Era el verano y los pequeños solo nos ocupábamos de jugar, bromear, pasear, montar en bicicleta y hacer pequeños viajes a casa de familiares. Todos estábamos siempre contentos porque eran las vacaciones y veíamos a parientes que vivían lejos. Por lo menos así lo recuerdo yo. Ya habíamos hecho un par de viajes a la playa, pero esa vez fuimos en caravana en una buseta que consiguió uno de los amigos nuevos de Henry, que estaba pasando mucho tiempo por su lado con ellos y Lorena.
No recuerdo cual playa era, pero sí el traje de baño que se puso ella, y que Henry jocoso le preguntó hacia donde apuntaba su estampado de rayas.

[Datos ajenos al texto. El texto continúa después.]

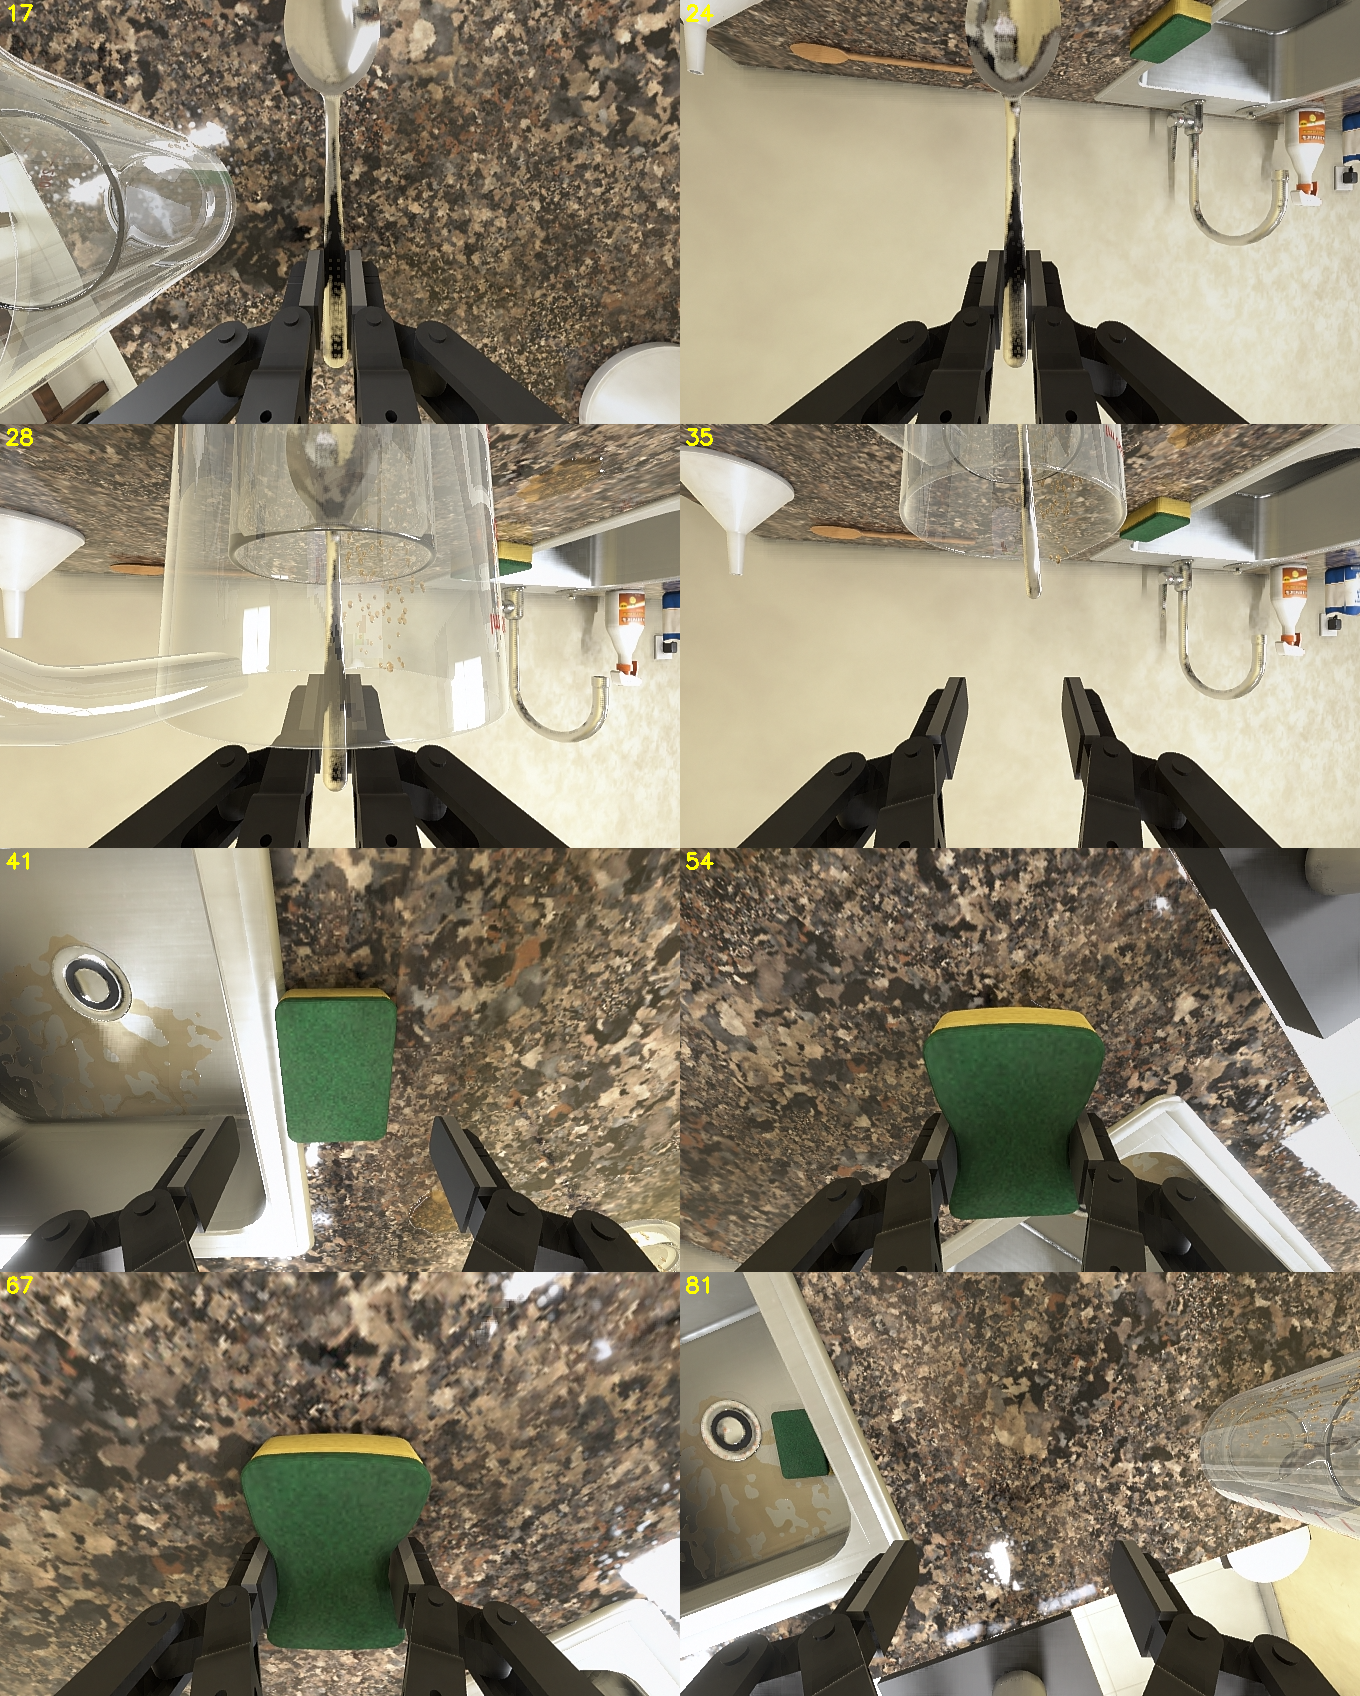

En las horas de la tarde yo estaba tan entretenido que me olvidé de Lorena. Estábamos jugando y riéndonos en la orilla del agua cuando la vi saltando del rompeolas.
—¡Mira! —Le dije a Henry—. Lorena saltó de allí.
Henry se encogió de hombros y dijo fingiendo despreocupación:
—Que haga lo que quiera.
Me pareció que Henry se había puesto serio. Decidí que no tenía importancia y seguí jugando. Luego de un par de minutos ella empezó a hacer ruidos que se confundían con la chillería de los niñitos que nos divertíamos, pero yo, que tenía un oído aquí y otro allá, oí un grito de angustia clamando por Henry. Lorena se retorcía en el agua y gritaba desesperada. Alerté a Henry que estaba a dos pasos de mi y él salió disparado fuera del agua y corrió por el rompe olas. Tenía sandalias de goma de las que se atan con cierre mágico, menos mal no había tomado la sugerencia de la tía de quitárselas o se habría magullado las plantas de los pies al correr sobre los guijarros calientes. Corrió muy, muy rápido y se lanzó al agua sin hacer pausa. Le costó sacarla, no se ahogaba como creímos al principio sino que luchaba con algo bajo el agua. “Algo la mordió.” dijo alguien. Salí rápidamente del agua y me paré frente al camino, a la expectativa. Otros adultos acudieron a ayudar. Un tío, después de observar y exclamar una mala palabra de asombro se devolvió corriendo y agitando los brazos.
—¡Salgan del agua, sálganse del agua, vamos!
Algunos iban saliendo incrédulos preguntando, que pasaba, que había en el agua.
—Nada, nada. Salgan, hay marea roja —dijo el amigo nuevo de Henry—. Le picó un aguamala.
Aparte le dijo al tío que nos hiciera recoger nuestras cosas. Los muchachos estaban confundidos, no querían recoger sin saber que ocurría. Veía que Henry trataba de quitar algo de la pierna de Lorena y ese algo lo lastimaba cada vez que lo tocaba.
El amigo de Henry volvió.
—Ya prendí la camioneta, tráela —Nos arreaba chocando las manos—. ¡Súbanse al carro, vamos! No dejen nada, recojan todo.
Ya se acumulaban los curiosos. Ella tenía algo rosado enroscado en la pierna como una especie de serpiente. Todos hablaban: “¿Qué vaina es esa?”, “Hay que quitársela o la va a quemar”, “No la halen que se aferra más”, “Córtenla. ¿Quién tiene una navaja?”, “¿Es eléctrica?”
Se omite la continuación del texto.